If this is how you talk to yourself, you’re conditioning yourself to believe that you are not worthy and no one will ever want to be with you. Your thoughts directly impact your feelings and the way you present yourself to the world.
So, if you have positive thoughts, you feel more confident and worthy. If you continue harboring negative thoughts about yourself, you reflect those feelings to everyone around you.
Be gentle with yourself. If someone in your past made you believe you are unworthy, don’t let them have your power.
When you start to hear negative self-talk, remind yourself that you are a worthy person. Focus on your positive attributes so you can believe someone wants to be with you.
10. Recognize that you have something valuable to offer.
Think about your strengths and greatest qualities. Are you hard-working, funny, and honest? Do you love art and spending time with your family?
Think about the things you bring to a relationship and how you can make someone happy because of your great qualities.
It may take some alone time to realize what your unique talents or interests are. Spending time alone is valuable because it will teach you more about yourself and your interests.
Use your alone time productively so you don’t become anxious or fearful. Allow yourself to discover your interests, talents, passions, and dreams, knowing that the right person will be attracted to these qualities in you.

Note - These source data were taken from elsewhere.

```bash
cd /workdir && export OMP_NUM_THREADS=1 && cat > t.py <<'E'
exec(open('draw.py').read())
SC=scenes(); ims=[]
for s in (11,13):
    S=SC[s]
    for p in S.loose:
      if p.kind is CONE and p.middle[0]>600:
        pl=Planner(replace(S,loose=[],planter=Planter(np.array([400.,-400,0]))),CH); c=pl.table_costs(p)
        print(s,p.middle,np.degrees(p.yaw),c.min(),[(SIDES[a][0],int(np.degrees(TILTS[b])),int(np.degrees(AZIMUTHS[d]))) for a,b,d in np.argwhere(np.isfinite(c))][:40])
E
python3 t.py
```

Also, join a dating site and put yourself out there so you can meet potential romantic partners. You have to be proactive to find the love of your life.
11. Change the way you feel about being alone.
Society sometimes suggests that being married and having children is a sign of personal success.
There is tremendous pressure to be in a committed relationship, particularly for women.
No matter how professionally successful a woman becomes, if she is not in a relationship, people assume that she is either depressed or something is wrong with her.
This makes being single seem like a personal failure, but it certainly is not. Your relationship status does not determine your value as a person.
Being alone just means that you want to wait for the right person, or it can mean you are taking time for yourself.
To increase your confidence when you are overcoming autophobia, envision the things that you want for yourself.
Imagine yourself being confident and successful when entering into situations alone. Think about how it would feel to be completely self-reliant.
12. Don’t be jealous of other people’s relationships.
Do you feel bitter when one of your friends gets engaged?
What about if someone tells you about a great date they went on?
You may stop to wonder why this happens to other people but never seems to happen to you.
Try to feel happy for other people who find their life partners. Exude positivity toward them. When you see a happy couple, think of how great you will feel when you meet your next partner.
View it as evidence that it’s possible to find someone to be your life partner.
Having these positive thoughts shifts your perspective on your relationship status and helps you formulate an optimistic view of your future.
You have the power to overcome the fear of being alone, especially if you can identify the root of your fear.
The best thing you can do is to learn how to be more comfortable alone, so you can face that fear head-on when it arises.
As you learn to be more self-aware and accepting of some alone time, you can also work on expanding your social life and developing close friendships so you feel less alone.
If you worry you’ll never find a romantic partner and live alone forever, remind yourself that you have unique qualities and strengths that people find attractive and that you are good enough to find a partner in life.